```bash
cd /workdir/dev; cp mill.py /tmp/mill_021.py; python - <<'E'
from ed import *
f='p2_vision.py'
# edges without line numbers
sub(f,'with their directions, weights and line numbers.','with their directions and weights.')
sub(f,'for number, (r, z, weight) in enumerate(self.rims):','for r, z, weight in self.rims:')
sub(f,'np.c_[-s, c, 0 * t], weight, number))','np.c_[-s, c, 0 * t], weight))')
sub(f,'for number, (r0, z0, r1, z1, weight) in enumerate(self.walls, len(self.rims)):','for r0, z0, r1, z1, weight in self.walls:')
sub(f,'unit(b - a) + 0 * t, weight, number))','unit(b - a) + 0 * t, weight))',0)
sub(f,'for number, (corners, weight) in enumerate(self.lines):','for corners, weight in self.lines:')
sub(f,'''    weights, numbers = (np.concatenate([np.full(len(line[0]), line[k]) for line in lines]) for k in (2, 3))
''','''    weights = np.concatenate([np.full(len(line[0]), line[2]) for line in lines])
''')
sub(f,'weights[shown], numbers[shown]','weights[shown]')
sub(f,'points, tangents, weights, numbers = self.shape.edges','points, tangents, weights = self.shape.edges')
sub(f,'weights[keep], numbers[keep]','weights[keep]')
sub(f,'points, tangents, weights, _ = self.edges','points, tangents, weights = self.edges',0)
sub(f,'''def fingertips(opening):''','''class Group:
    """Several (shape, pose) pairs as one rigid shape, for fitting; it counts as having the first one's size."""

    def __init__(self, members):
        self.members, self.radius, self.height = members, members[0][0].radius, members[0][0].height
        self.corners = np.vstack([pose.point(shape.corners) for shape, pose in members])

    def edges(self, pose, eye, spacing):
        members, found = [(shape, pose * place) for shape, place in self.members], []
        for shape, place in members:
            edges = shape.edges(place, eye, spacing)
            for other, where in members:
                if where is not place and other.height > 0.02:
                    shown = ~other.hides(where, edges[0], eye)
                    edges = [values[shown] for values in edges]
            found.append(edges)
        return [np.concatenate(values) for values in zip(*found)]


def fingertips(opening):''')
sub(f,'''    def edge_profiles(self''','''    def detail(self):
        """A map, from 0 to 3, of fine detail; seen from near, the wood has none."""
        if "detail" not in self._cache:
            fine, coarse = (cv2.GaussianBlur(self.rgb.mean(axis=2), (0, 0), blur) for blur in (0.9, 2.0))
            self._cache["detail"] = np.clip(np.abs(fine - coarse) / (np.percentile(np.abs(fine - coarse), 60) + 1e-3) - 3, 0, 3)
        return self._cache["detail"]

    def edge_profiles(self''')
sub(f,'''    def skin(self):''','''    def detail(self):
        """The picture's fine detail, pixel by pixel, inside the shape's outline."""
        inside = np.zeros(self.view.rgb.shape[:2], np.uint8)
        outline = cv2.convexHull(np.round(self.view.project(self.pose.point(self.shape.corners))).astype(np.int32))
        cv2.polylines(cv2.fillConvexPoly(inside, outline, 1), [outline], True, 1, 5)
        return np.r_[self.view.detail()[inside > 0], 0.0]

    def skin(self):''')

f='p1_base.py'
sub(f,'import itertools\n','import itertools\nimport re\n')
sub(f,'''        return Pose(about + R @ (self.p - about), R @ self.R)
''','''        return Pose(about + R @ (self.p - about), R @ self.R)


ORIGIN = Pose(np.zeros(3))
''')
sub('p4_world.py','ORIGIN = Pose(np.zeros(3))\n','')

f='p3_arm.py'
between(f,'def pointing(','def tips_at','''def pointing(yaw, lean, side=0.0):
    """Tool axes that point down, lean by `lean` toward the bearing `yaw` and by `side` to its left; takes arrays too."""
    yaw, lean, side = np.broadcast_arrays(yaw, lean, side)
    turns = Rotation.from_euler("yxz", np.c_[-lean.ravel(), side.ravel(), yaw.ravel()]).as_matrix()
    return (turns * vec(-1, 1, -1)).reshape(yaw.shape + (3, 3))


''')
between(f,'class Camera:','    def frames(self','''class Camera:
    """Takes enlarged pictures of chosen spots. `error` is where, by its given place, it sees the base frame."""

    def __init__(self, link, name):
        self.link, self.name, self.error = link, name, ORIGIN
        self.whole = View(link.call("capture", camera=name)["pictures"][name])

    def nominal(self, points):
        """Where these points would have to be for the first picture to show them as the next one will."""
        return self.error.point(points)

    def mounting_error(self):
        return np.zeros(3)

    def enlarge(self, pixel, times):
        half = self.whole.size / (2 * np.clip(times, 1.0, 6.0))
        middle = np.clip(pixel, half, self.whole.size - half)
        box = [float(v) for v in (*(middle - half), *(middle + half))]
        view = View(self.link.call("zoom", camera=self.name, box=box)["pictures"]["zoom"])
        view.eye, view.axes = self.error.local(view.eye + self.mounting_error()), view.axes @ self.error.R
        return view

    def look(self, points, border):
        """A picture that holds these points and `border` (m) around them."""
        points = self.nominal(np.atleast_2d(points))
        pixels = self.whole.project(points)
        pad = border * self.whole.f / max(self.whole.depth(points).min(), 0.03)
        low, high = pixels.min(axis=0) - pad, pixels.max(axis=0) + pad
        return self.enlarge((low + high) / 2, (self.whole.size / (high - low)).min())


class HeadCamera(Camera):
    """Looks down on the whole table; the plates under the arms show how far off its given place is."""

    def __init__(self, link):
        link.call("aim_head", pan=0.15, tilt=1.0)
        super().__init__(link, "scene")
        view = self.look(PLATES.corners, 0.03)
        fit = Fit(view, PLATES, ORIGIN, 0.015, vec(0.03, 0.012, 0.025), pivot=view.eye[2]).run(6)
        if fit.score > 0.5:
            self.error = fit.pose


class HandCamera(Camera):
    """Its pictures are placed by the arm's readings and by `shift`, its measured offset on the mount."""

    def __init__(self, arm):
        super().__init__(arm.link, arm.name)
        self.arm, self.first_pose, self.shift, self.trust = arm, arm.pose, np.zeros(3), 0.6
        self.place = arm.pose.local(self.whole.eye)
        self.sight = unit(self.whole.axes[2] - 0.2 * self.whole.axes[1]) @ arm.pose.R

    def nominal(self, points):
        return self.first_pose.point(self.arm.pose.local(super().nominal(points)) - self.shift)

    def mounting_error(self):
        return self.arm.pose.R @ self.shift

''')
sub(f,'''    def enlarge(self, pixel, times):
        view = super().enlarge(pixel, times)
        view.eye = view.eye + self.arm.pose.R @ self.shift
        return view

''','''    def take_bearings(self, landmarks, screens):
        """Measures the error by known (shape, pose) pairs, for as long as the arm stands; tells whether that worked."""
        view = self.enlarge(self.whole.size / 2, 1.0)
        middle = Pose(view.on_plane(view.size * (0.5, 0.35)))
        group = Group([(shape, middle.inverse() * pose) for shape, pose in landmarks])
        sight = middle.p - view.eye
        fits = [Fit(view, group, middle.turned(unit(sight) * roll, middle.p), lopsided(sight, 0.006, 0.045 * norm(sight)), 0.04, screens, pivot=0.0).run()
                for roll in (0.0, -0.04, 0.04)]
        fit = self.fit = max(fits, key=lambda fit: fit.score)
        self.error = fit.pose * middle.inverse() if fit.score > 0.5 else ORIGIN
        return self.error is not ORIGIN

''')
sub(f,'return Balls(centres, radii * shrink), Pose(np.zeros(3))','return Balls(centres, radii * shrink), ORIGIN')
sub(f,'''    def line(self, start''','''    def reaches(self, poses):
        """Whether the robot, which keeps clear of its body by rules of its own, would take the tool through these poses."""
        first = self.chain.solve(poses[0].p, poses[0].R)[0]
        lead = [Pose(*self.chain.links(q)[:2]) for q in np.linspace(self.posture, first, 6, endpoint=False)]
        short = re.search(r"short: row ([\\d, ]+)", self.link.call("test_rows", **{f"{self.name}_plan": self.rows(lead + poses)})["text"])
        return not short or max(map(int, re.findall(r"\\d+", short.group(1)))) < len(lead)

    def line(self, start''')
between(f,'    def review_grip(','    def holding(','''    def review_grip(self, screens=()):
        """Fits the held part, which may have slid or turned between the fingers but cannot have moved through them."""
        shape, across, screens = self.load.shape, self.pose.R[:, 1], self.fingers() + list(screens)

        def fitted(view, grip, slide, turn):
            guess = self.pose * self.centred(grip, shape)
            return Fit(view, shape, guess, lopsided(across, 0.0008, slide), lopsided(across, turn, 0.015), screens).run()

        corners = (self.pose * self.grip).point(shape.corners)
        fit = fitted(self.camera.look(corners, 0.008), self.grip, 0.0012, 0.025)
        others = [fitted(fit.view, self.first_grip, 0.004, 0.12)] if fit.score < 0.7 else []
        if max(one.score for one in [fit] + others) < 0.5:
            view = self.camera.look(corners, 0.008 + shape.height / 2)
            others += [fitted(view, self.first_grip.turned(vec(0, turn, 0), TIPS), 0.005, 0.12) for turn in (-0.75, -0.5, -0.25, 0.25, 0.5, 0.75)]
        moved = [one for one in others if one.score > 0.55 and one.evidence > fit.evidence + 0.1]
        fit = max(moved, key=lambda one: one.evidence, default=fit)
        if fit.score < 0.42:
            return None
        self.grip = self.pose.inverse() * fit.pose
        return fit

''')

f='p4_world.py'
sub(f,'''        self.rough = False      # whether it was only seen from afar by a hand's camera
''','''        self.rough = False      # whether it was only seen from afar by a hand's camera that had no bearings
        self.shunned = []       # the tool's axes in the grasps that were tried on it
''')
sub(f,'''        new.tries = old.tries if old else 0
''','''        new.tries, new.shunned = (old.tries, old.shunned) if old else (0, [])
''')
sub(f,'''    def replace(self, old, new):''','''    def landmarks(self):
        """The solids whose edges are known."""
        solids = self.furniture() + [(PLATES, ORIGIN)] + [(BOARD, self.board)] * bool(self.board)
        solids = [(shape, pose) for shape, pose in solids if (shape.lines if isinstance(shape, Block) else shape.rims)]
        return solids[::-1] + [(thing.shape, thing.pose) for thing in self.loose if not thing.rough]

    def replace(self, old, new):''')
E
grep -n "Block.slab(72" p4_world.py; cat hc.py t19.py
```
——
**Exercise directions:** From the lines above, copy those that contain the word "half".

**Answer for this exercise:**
        half = self.whole.size / (2 * np.clip(times, 1.0, 6.0))
        middle = np.clip(pixel, half, self.whole.size - half)
        box = [float(v) for v in (*(middle - half), *(middle + half))]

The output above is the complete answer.